Sure enough, you're right about the war part.
However there are still challenges, specially about the continuity of zero-carbon power
Wind farms and solar power sites are very very good at providing lots of power, you simply need to scale the system.
The difficult part is to create a continuous stream of power, constant voltage is NOT easy to achieve
Power delivered by these systems is VERY variable and not at all reliable all the time
Unless we could create battery cells to contain ALL TEH POWAH (not gonna happen) and release it later under modulation, then solar/wind are NOT viable to sustain the whole grid by themselves.

That's why they havent taken over yet.
Scaling the system is easy, making solar power at night or when there's no wind, that's impossible
Unless you want to fry every component in the grid due to voltage differences

They are currently relegated to an assisting role, since they cant just provide variable voltage all the time, power converters on cities cant handle that variance and neither can the ever so critical grid. They help when they can, so we can shut down a coal plant or two for a few hours, which is of course a positive thing, but as of today, we cant go 100% solar

Well difficult is not a problem for man when he puts his mind to it. Solar molten salt power is 24/7 and instead of one huge plant there is no problem distributing it with several plants.

Well as our world leaders just dont want to. People when asked about climate change and future for their children and humanity care. Our leaders just dont care. There lobbied by big energy and cave.

And I dont mind nuclear power. Its way cleaner than coal.

Yeah im definitely with you there. Governments are quite nearly sociopathic about mantaining their power and greed, lobby is their god

And nuclear power, both fission and fusion are way cleaner if managed correctly
Hell, some of the latest research coming from Germany resulted in a fission reactor with nuclear debris of only around 100 years half life, thats like nothing compared with the fission reactors people usually asociate with nuclear power.

The cost of science is always far less than not doing science. Always. If you don't believe that here is a simple example. Email is cheap. Mailing a letter isn't.
As for fusion the problem has never been getting it started. That's easy. The problem has been how the hell do we prevent it from blowing up. As in how do we control the reactions. That's not easy to do. Besides it all boils down to boiling water. How crazy is that to think about. All this crazy science shit and it's all to boil water.

i read somthing abot this a year ago, somthing about using liquid helium to cool the electro magnets (like an MRI) to get the magnetic field strong anuff to work.
but it will be anuther 20 years be for this approch is adopted, red tape and funding are the road blocks.
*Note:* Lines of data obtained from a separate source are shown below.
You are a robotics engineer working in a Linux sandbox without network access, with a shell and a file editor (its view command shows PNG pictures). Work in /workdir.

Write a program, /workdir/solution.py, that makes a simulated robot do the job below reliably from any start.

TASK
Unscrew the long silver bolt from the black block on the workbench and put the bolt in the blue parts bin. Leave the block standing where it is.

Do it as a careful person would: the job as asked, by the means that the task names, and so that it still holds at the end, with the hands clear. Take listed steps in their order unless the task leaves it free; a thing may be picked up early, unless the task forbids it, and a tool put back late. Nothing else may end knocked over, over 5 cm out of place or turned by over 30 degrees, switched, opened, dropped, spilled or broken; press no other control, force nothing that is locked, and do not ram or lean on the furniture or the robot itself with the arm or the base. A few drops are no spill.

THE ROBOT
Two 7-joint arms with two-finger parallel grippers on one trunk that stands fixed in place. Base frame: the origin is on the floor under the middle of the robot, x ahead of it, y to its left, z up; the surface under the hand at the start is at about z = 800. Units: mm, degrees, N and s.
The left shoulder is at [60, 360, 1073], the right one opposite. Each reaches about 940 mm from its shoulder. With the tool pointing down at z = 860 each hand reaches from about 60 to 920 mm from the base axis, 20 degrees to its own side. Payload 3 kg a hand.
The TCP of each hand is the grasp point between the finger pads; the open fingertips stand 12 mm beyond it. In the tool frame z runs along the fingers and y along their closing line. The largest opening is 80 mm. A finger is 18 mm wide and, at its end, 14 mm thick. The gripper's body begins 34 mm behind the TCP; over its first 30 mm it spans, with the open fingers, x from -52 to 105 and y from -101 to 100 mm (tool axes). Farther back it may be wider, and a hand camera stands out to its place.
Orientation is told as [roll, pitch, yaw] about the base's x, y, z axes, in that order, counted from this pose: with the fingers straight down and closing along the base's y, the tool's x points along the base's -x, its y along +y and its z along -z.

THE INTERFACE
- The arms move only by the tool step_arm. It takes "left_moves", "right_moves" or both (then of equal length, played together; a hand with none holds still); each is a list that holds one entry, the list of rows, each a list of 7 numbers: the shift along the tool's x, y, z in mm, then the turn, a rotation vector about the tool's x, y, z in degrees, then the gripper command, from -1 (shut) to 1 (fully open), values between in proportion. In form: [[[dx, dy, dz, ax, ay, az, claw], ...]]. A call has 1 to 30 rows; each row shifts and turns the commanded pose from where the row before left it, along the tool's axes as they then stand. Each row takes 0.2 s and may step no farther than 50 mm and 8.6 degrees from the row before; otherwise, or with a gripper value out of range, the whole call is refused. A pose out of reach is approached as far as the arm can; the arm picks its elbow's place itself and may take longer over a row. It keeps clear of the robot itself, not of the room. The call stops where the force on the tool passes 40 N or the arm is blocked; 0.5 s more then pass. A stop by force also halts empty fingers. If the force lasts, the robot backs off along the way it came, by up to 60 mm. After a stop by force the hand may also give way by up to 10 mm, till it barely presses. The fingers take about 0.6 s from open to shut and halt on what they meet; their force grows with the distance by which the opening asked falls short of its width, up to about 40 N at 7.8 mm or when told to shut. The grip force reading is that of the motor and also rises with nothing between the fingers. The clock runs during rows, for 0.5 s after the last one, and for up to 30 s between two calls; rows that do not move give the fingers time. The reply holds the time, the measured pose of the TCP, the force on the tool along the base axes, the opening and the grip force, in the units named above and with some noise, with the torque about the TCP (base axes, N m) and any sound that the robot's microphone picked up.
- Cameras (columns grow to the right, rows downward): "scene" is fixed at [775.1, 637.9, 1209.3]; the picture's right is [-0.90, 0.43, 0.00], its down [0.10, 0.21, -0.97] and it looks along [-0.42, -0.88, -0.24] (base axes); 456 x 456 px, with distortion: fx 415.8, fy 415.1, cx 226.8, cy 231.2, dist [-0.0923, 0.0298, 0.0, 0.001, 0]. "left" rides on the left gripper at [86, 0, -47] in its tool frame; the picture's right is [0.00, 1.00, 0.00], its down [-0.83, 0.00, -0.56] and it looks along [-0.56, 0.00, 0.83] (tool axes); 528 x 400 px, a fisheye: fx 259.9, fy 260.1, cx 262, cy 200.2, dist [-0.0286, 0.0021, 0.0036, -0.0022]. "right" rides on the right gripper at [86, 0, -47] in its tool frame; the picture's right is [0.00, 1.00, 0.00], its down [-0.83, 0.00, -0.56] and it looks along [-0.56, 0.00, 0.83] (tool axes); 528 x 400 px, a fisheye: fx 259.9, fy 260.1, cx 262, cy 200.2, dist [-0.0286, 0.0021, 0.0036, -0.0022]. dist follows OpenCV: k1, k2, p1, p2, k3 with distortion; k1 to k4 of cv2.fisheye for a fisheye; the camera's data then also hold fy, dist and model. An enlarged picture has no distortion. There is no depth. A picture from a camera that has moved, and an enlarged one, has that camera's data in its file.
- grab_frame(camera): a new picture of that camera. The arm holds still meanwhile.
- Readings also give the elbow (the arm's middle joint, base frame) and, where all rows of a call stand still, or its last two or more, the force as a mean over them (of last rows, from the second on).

Why not extend the grids, make one mega grid (in Europe, that is an easy thing to do)? Surely there will be wind somewhere in Europe. Just need to get the power from A to B.
Chemical Batterys are not going to solve any problem. They are just to slow, need ages to react to changes in demand.
100% solar does not even make sense. 100% Wind with international links between grids makes much more sense (Wind blows at night).

Not really. The mines contaminate their surroundings no matter what you mine. One solution just works with toxic stuff from start to finish and the other one dumbs huge amounts of carbon dioxide into the atmosphere.

Look at the picture I posted. The upper most copper pipe normaly contains liquid He. The problem is temperature stress on the materials as you got really cold next to insanely hot.